Certaines décisions semblent simples.
D'autres nous accompagnent pendant des semaines, parfois des mois, sans qu'une direction claire ne se dégage.
Ce n'est pas toujours parce que les possibilités manquent.
Bien souvent, plusieurs options paraissent cohérentes.
Chacune possède ses avantages, ses limites et ses arguments.
Alors nous réfléchissons davantage.
Nous comparons.
Nous demandons des avis.
Nous cherchons à être certains de faire le bon choix.
Pourtant, il arrive qu'aucune réponse ne s'impose véritablement.
Dans ces moments-là, la difficulté ne vient pas seulement de la décision elle-même.
Elle révèle souvent qu'un discernement est encore en train de mûrir.
Nous confondons facilement ces deux mouvements.
Choisir consiste à comparer différentes possibilités.
Décider est autre chose.
C'est reconnaître qu'une direction est devenue suffisamment claire pour pouvoir être assumée.
Cette reconnaissance ne dépend pas uniquement de la logique.
Une décision peut sembler raisonnable tout en laissant un sentiment d'instabilité.
À l'inverse, une direction peut paraître plus exigeante et pourtant apporter une profonde cohérence intérieure.
Le discernement ne consiste donc pas à trouver l'option parfaite.
Il consiste à reconnaître celle qui devient profondément juste pour soi.
Une décision juste apparaît rarement d'un seul coup.
Le plus souvent, elle se révèle progressivement.
Une compréhension s'affine.
Un ressenti devient plus clair.
Une évidence discrète commence à prendre sa place.
Ce qui était confus devient plus lisible.
Reconnaître ce qui devient juste ne signifie pas être certain de tout.
Cela signifie percevoir qu'une direction se distingue peu à peu des autres.
Elle ne cherche plus à convaincre.
Elle devient simplement plus cohérente.
Cette reconnaissance marque une étape importante du discernement.
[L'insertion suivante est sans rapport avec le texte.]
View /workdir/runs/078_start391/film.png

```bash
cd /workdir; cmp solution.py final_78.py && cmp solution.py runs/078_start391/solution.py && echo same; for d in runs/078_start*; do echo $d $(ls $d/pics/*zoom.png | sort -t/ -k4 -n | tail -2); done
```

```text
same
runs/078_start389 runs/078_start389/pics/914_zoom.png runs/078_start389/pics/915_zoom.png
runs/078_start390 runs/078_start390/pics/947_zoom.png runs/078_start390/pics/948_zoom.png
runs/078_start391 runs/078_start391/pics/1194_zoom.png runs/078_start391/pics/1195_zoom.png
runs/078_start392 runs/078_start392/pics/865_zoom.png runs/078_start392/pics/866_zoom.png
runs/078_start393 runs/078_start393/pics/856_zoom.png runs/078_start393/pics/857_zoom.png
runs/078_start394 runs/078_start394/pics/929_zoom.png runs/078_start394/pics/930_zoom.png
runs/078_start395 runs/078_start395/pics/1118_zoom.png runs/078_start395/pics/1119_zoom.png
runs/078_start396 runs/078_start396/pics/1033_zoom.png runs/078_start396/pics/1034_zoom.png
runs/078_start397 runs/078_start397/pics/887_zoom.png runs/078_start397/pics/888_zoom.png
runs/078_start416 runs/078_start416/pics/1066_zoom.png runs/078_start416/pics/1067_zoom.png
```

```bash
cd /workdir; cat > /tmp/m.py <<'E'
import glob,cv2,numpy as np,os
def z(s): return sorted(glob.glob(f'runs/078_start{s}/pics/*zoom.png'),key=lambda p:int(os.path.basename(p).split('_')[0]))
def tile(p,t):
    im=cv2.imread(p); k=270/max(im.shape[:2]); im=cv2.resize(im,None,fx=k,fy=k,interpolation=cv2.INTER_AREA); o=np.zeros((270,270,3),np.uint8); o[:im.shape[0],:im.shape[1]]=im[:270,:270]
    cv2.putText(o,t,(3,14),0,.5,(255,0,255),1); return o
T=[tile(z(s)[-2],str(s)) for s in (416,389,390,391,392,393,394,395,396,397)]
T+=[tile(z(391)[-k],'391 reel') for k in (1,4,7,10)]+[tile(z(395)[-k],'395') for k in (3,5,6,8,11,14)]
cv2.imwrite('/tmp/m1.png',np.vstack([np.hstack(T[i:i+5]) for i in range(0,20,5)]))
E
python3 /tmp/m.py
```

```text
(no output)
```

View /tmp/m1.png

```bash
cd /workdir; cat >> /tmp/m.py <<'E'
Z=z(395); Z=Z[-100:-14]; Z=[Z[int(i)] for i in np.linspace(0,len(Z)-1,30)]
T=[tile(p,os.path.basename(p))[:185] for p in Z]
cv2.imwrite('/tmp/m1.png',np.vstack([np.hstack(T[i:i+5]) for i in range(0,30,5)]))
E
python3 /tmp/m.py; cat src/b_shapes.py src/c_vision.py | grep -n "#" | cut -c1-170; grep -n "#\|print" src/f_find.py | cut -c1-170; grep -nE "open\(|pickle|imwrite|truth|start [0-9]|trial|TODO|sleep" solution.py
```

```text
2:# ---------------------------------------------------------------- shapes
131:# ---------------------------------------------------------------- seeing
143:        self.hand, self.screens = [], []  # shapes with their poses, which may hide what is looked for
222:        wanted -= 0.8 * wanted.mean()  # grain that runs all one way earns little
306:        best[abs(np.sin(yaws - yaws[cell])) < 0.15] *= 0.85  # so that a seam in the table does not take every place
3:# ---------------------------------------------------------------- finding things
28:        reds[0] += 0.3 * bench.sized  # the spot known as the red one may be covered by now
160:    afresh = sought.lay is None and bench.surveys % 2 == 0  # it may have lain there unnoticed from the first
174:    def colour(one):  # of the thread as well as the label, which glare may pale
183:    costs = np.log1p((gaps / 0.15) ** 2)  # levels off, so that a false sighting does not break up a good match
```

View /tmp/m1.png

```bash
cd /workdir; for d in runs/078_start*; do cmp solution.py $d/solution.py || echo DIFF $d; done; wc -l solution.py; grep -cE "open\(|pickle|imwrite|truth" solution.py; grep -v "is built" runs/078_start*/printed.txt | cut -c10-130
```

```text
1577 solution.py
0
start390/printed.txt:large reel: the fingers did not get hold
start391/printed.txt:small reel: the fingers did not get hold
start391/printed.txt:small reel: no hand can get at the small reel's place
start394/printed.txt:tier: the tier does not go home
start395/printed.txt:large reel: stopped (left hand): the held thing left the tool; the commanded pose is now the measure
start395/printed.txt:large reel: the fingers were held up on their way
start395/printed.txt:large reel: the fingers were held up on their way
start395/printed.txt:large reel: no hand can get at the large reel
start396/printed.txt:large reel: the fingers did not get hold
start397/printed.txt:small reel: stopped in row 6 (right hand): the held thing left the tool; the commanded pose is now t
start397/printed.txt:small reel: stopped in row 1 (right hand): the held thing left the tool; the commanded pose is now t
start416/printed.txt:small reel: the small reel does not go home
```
Avant même que la décision ne soit posée, quelque chose s'est déjà clarifié intérieurement.

Le discernement ne se construit pas uniquement par la réflexion.
Il se reconnaît aussi dans le ressenti.
Le corps peut devenir un précieux repère.
Une tension, un apaisement, un élan ou un resserrement ne disent pas à eux seuls quelle décision prendre, mais ils apportent une information qu'il serait dommage d'ignorer.
Le corps participe au discernement en révélant des informations que le mental ne perçoit pas toujours.
Peu à peu, lorsque le mental s'apaise et que les ressentis deviennent plus lisibles, une direction peut être reconnue avec davantage de clarté.

Dans l'univers de l'Axe de Vie®, cette clarté intérieure constitue un point d'appui.
Retrouver son axe ne consiste pas à contrôler la vie ni à supprimer toute hésitation.
C'est revenir à cet espace intérieur à partir duquel une direction peut être reconnue avec davantage de justesse.
À partir de cet axe, la décision n'est plus seulement une réponse à une situation.
Elle devient l'expression d'une cohérence entre ce que nous percevons, ce que nous ressentons et la manière dont nous choisissons d'agir.
C'est cette cohérence qui permet d'avancer, même lorsque tout n'est pas encore connu.
Une décision juste ne se reconnaît pas uniquement avant d'être prise.
Elle continue de se révéler après.
Les circonstances peuvent rester inconfortables.
Certaines personnes peuvent ne pas comprendre votre position.
Des ajustements peuvent être nécessaires.
Pourtant, quelque chose demeure stable.
Vous ne ressentez plus le besoin de remettre sans cesse votre décision en question.
Vous pouvez écouter, dialoguer et réévaluer certains aspects si la situation évolue, sans pour autant vous éloigner de ce qui est devenu profondément juste.
Cette stabilité ne signifie pas que tout est acquis.
Elle se confirme au fil de vos actes.
Plus vous avancez, plus vous constatez que votre décision demeure cohérente avec ce que vous vivez intérieurement.